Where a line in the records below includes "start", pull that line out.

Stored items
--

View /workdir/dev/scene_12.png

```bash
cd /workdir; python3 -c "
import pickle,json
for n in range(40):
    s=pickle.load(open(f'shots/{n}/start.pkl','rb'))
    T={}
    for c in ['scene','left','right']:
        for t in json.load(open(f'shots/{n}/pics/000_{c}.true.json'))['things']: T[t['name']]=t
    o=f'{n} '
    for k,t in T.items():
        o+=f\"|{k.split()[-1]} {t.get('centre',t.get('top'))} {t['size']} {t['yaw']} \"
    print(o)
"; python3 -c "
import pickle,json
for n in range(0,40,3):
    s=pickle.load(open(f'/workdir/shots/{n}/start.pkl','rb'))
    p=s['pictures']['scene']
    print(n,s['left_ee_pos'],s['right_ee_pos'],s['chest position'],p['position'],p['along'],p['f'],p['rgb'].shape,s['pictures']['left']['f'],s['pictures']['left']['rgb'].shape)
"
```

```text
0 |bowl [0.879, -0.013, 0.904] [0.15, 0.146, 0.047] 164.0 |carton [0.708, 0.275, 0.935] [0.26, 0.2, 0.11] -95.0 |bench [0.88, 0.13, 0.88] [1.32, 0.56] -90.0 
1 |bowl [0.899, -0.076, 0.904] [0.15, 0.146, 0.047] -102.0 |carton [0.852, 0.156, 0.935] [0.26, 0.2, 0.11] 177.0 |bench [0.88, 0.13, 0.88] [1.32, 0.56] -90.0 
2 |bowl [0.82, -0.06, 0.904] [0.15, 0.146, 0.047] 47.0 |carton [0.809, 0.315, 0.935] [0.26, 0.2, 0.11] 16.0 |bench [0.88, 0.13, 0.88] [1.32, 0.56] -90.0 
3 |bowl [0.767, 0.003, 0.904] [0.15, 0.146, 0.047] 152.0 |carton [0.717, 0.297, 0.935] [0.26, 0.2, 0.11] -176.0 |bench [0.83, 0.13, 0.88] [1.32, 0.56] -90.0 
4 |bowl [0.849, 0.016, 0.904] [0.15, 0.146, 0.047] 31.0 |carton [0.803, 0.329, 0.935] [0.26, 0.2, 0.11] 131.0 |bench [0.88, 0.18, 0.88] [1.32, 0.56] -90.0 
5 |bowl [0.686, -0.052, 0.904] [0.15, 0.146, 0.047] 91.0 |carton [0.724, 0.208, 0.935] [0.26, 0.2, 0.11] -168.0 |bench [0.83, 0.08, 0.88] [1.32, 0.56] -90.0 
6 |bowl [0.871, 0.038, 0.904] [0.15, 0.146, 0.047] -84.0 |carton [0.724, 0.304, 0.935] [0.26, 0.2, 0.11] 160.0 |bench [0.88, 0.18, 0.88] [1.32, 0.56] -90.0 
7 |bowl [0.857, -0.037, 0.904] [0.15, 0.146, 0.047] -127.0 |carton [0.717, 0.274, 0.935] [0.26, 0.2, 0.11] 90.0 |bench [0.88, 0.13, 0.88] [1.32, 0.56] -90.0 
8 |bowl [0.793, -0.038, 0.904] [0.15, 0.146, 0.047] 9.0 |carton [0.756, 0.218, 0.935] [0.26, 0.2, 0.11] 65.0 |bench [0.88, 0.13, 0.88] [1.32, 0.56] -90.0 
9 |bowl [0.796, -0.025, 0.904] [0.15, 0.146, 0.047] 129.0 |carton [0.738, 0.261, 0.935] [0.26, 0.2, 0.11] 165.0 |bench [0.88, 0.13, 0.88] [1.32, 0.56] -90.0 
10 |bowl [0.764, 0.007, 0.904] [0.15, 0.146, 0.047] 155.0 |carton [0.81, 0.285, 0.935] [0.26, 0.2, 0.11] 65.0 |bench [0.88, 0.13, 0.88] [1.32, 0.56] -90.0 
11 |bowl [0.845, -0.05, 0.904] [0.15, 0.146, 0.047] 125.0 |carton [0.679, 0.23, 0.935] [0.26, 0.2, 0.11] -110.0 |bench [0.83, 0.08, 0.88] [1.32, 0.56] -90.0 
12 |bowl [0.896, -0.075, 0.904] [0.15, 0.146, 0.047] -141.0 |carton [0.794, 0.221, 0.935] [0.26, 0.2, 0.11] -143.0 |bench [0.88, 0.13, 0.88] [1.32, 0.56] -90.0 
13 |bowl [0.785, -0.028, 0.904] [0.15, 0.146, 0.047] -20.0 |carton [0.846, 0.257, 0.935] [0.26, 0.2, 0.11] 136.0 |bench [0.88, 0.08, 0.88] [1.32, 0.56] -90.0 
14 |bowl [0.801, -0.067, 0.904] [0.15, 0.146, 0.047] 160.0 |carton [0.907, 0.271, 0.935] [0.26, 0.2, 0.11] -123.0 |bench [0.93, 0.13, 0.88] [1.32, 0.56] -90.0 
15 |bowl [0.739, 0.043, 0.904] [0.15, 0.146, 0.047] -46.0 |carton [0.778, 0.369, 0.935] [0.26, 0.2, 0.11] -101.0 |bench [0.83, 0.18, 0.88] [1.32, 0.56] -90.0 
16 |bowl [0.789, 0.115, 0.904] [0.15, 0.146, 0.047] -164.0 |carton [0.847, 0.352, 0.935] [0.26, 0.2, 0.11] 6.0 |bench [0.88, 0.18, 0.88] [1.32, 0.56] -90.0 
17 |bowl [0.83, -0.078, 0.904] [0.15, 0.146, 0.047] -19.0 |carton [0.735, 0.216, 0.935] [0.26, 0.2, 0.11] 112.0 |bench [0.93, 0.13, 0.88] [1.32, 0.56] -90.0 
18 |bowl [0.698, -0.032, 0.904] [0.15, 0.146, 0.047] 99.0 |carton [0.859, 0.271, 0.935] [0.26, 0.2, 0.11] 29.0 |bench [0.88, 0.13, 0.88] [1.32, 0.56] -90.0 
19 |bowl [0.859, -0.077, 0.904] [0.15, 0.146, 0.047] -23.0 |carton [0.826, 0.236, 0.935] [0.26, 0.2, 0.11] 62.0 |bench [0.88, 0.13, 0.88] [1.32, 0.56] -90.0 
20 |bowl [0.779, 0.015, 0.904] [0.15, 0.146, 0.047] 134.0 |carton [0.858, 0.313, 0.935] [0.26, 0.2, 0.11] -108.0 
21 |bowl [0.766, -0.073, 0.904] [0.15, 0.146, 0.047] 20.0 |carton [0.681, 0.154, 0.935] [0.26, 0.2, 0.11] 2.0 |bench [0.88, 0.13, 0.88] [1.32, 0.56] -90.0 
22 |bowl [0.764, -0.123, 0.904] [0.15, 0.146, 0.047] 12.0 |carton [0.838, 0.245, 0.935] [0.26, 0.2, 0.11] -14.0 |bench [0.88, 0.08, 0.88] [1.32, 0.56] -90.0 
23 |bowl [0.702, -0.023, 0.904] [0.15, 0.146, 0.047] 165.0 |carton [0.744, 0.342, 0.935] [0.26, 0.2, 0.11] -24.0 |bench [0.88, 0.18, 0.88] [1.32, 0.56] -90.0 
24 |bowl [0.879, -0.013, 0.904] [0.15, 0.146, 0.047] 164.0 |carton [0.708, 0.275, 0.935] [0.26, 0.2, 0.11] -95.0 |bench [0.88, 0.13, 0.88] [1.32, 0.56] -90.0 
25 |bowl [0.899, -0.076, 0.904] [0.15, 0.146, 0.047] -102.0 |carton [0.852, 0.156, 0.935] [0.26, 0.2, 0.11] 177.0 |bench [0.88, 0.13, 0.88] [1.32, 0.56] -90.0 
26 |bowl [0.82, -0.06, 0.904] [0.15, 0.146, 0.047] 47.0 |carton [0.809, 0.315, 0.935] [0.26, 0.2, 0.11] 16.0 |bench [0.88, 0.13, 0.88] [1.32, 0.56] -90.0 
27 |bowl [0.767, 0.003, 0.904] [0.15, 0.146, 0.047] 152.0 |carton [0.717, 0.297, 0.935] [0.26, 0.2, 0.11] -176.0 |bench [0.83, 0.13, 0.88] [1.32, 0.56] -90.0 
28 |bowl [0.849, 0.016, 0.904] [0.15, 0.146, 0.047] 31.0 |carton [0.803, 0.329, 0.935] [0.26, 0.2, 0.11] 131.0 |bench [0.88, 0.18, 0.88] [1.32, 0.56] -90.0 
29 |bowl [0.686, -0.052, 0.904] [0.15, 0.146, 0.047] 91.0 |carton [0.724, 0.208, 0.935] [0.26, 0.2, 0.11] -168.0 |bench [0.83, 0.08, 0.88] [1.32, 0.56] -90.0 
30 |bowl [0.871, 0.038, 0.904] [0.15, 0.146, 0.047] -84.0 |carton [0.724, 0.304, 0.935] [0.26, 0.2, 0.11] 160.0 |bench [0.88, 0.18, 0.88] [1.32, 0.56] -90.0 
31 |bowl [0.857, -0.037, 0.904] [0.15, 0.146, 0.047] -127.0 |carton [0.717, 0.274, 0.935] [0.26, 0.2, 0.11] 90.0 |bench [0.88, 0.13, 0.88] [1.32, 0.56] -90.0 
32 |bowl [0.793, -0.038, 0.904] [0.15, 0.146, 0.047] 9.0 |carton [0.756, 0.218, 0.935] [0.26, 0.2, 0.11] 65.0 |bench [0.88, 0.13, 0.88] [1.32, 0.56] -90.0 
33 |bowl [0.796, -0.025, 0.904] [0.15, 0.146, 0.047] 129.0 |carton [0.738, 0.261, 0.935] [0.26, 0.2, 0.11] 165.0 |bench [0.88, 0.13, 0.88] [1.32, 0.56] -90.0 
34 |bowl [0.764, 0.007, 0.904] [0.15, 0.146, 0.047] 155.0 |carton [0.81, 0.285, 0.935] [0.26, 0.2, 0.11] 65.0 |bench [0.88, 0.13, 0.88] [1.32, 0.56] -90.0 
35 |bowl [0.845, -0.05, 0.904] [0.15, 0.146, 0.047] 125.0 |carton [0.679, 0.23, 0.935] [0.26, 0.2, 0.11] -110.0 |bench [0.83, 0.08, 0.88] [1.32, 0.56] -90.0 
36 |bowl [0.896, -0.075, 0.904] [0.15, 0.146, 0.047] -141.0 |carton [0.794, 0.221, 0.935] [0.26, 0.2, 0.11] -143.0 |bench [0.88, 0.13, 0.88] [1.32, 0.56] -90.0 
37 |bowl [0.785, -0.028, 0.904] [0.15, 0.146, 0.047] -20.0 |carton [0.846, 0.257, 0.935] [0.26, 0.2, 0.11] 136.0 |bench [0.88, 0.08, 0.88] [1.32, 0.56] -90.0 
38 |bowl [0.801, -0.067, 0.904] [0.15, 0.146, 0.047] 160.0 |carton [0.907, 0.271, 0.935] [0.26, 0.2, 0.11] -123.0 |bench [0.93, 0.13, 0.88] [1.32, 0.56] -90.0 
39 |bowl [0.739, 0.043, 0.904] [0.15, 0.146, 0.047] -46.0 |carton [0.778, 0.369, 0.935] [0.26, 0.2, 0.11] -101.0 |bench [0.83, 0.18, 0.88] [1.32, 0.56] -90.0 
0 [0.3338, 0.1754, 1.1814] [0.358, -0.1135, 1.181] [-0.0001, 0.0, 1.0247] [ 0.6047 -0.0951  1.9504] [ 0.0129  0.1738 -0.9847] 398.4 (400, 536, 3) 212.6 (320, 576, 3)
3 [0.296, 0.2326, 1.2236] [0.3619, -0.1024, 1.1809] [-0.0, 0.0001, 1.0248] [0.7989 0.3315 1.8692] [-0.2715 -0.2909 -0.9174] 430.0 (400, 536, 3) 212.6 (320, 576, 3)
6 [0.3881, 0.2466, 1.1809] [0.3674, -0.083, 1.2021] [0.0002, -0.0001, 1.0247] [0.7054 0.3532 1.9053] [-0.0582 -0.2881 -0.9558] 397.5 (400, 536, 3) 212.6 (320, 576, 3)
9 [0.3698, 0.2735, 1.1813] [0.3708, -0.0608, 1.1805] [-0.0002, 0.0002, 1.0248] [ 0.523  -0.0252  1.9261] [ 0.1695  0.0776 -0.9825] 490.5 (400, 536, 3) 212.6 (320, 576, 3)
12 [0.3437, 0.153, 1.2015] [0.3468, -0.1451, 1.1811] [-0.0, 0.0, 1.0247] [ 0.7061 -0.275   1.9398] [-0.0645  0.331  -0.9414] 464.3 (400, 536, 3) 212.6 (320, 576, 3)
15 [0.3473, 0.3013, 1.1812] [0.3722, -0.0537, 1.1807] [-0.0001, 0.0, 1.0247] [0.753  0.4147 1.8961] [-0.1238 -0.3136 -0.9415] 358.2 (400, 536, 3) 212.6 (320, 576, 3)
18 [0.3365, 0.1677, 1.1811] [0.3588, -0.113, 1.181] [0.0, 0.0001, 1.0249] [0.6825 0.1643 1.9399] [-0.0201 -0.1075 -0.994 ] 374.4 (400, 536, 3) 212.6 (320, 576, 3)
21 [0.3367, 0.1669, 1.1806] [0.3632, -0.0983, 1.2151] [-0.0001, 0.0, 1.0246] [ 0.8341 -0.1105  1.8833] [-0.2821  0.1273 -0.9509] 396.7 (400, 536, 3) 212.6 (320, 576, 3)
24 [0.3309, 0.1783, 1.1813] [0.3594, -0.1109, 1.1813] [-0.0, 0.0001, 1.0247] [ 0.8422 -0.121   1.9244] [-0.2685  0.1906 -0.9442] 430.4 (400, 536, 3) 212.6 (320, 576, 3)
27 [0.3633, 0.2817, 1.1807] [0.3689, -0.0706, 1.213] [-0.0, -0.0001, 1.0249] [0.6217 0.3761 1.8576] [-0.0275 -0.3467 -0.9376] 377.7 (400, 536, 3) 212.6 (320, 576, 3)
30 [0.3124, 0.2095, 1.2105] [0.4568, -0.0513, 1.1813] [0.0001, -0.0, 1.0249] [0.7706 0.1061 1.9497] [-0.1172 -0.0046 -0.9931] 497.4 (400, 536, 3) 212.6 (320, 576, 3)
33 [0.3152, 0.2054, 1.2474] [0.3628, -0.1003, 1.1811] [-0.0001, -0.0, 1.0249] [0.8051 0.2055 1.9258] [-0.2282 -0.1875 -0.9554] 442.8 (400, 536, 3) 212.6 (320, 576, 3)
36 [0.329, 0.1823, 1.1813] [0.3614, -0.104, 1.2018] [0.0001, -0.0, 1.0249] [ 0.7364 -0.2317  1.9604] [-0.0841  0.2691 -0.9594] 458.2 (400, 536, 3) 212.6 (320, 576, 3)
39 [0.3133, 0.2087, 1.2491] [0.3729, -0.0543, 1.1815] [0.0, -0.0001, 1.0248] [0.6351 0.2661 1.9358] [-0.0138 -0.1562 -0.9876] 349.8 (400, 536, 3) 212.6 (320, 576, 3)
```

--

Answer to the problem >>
    s=pickle.load(open(f'shots/{n}/start.pkl','rb'))
    s=pickle.load(open(f'/workdir/shots/{n}/start.pkl','rb'))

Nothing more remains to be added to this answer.